The lawsuit also gave the church an incentive to get Super Power finished.

In May, we have learned, two men and a woman asked to tour the Tampa Convention Center to rent it for a future event. When they were asked who they represented, they refused to say, and so they were turned away. Eventually, they told a vice president of the convention center that they worked for Golden Era Productions — Scientology’s audiovisual arm.

The trio said they were interested in renting the convention center for a date in the first week of October, but wouldn’t say what the event was about. And they couldn’t give a precise number of attendees. Between 5,000 and 50,000 was the most they would say.

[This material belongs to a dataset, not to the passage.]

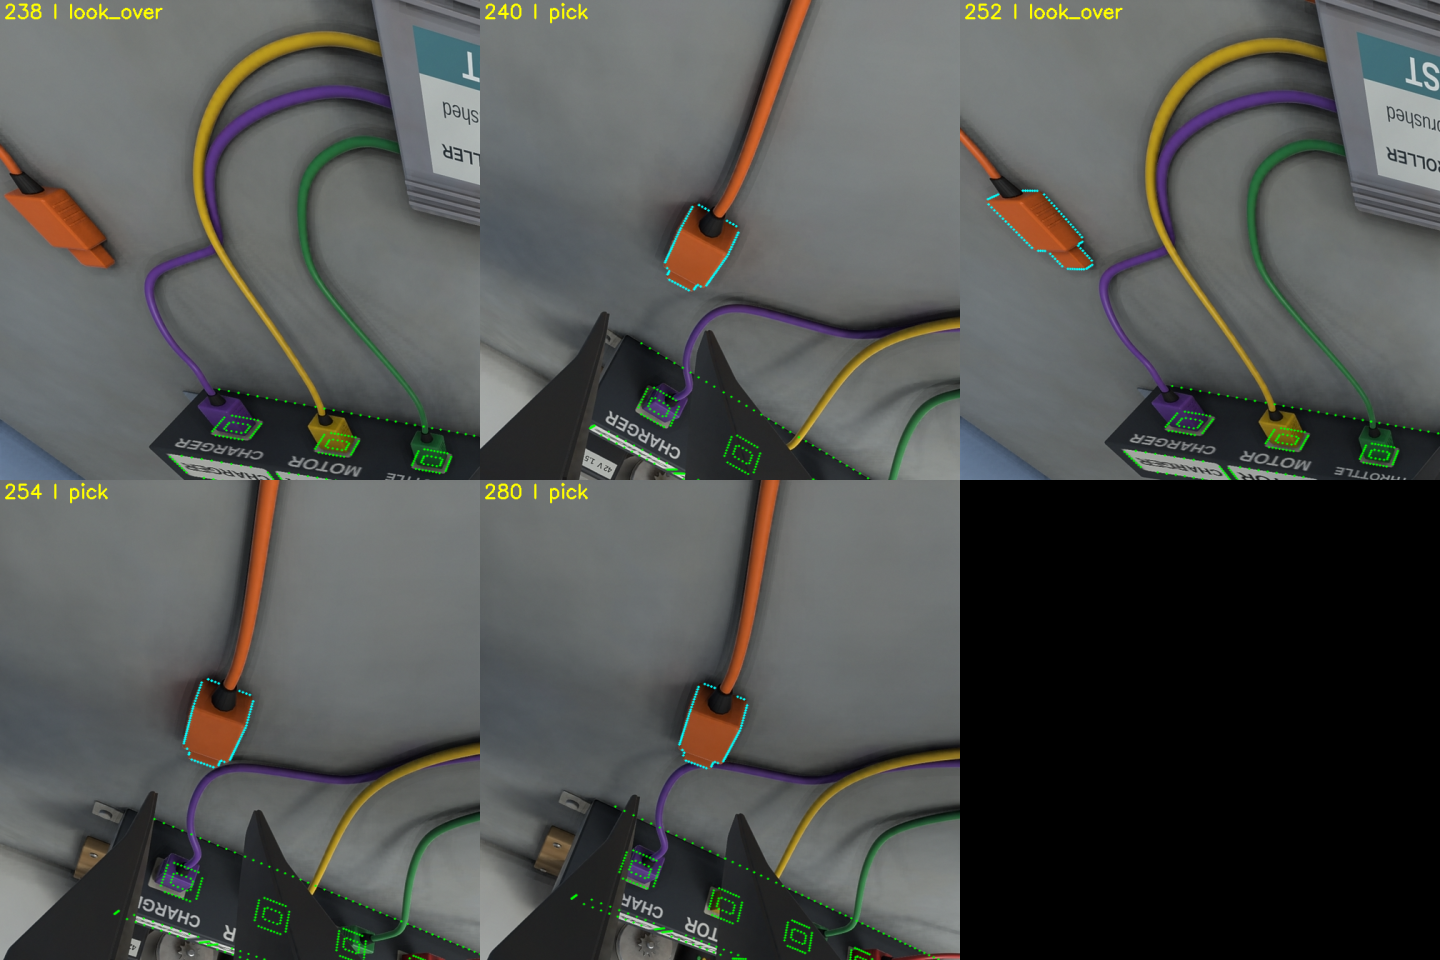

After their tour, there was no more talk about using the Tampa Convention Center.

We told Mike Rinder about this information, and he said he had no doubt it happened.

“They were definitely planning for this well ahead of time,” he tells us. “I do think they went to the convention center. But then they were told what the price was. I think Miscavige then thought he could bring the tent over instead and use it for both events. And that way, he could control who was there. He has such concerns about security.”

Each fall, the International Association of Scientologists — which exists to raise money for a legal defense fund started after a near-disastrous court case for Scientology in Oregon in the 1980s — holds its annual gala. In recent years, the event has been held in a giant tent in East Grinstead, England. It’s the UK’s one major international Scientology event of the year. (New Year’s Eve is held in Los Angeles, and the L. Ron Hubbard birthday event in March is held in Clearwater.) But last year, the newspaper The Sun managed to get a reporter into the IAS event with the help of some ex-Scientologists, who told the reporter what to do and say. The security breach angered the church so much, it managed to intimidate The Sun into pulling down the article.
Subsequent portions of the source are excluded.